As humans we are very skilled at gaining new skills based on what we already learned in the past, we’re quite good at generalizing our knowledge to use in new tasks. But we definitely also have our weaknesses, like we are unable to memorize and process huge amounts of information. That is why  we try to program computers to perform these kind of tasks for us. Even though computers have some clear advantages versus humans, it can be difficult to make a computer smart enough to win against a human expert in decision making situations like playing games. In 1996, for the first time, a computer was able to defeat a grandmaster in chess; Kasparov. The computer was able to defeat Kasparov by computing every possible move until there are no more possibilities. This took enormous computing power, but the progress in playing games didn’t end here. Between 2016 and 2019 Computer Algorithms learned to defeat human experts in Go and Chess with a lot less computing power needed. The acceleration in this technology has only grown in the last years with day-to-day implementations such as self-driving cars, robotics and complex strategic games such as Starcraft II and No Limit Holdem Poker.  You might wonder how they did this. Well, remember Reinforcement Learning?

Introduction to Reinforcement Learning

When working on trying to defeat the grandmaster of chess, it was quickly recognized that computing all the possible solutions and choosing the best solution is not a very efficient way to play (and win) a game. Reinforcement Learning came to the stage and very soon was able to prove its effectivity when it comes to playing, and winning, games. With Reinforcement Learning the computer learns to make optimal decisions for the future.

The process of Reinforcement Learning looks like this:

In Reinforcement Learning the computer (agent) takes actions within a given set of rules and possibilities (environment). Actions can lead to a positive encouragement (rewards) or negative encouragement (punishments). By taking an action, the agent is moving from one situation (state) to the next. Moreover, the environment holds, in case of chess, the rules of the game like physical size of the board and possible steps per type of piece. In Reinforcement Learning it’s about taking the best possible action or path to gain maximum rewards and minimum punishment in the future through observations in a specific situation.

In the chess game the state of the game would be the situation on the chess board, meaning where each piece is located on the board. This state gives us a possible action space for each piece, meaning all the possible actions at that moment for each piece on the board, of course keeping in mind the rules of the chess game. When the agent (player) moves a piece, the games reaches a new state. Which also means the possible actions for each piece on the board might change as well. Just like when we play chess ourselves, before the computer decides which move to make, it tries to predict what would be the most valuable move, i.e. which move would lead to winning the game as fast as possible.
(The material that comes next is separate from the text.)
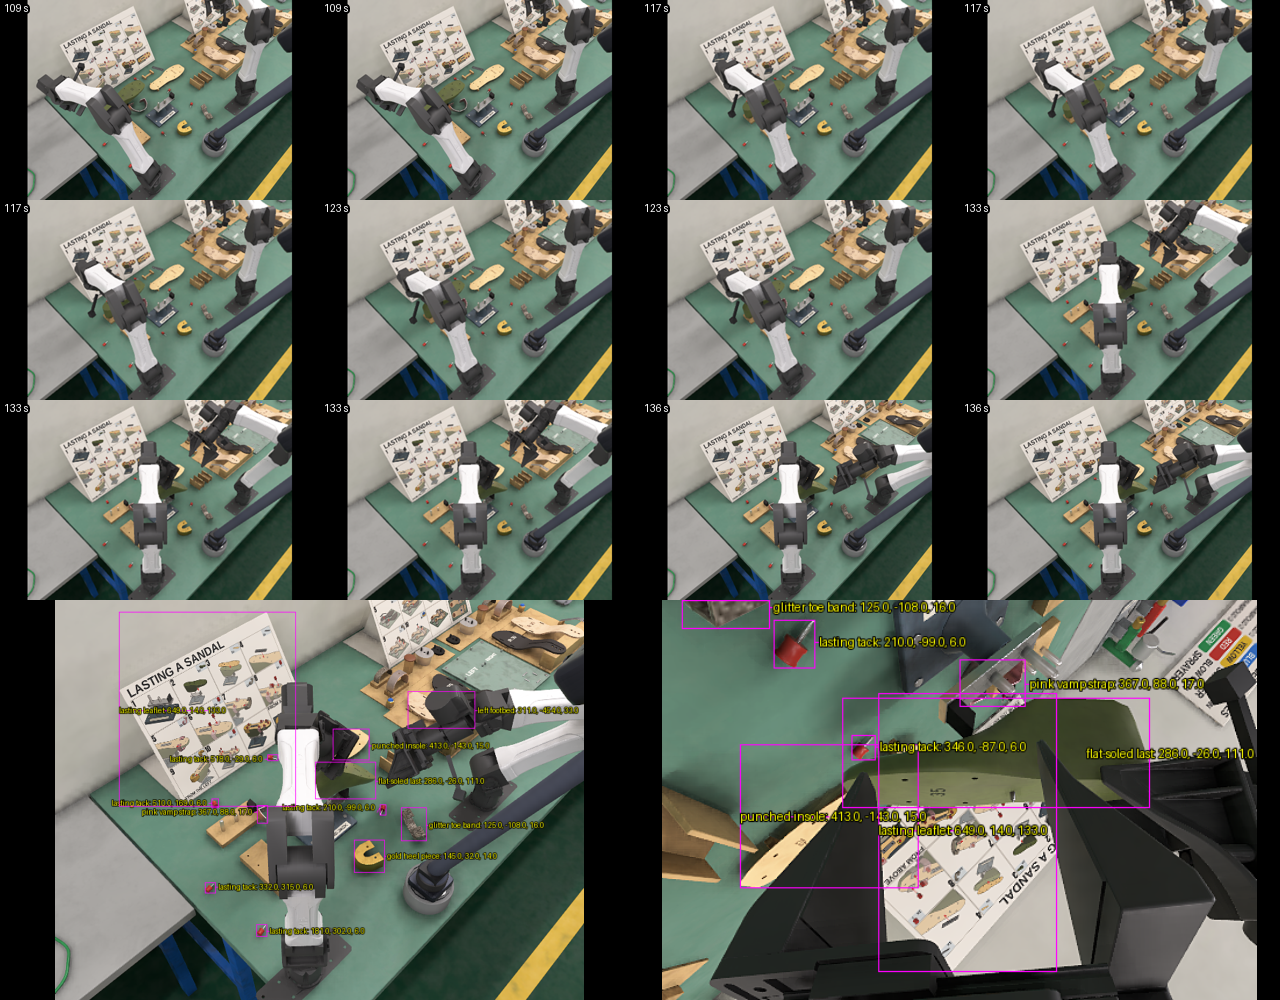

Let’s see how this would work for chess. The first image shows the start of the game, the first state, for the knight we show its actionspace, but of course each piece of the board has its own. Let’s assume the agent decides to move the knight. Leading to the second image, and second state, of the game. Also meaning the knight, and other pieces, have an updated actionspace.

Image by Rafael Javier from Pixabay 

Of course, at the beginning of a game it can be quite difficult to predict which move would be the most valuable, but as the game progresses, this is becoming more and more clear and easier to predict. Something every chess player will recognize.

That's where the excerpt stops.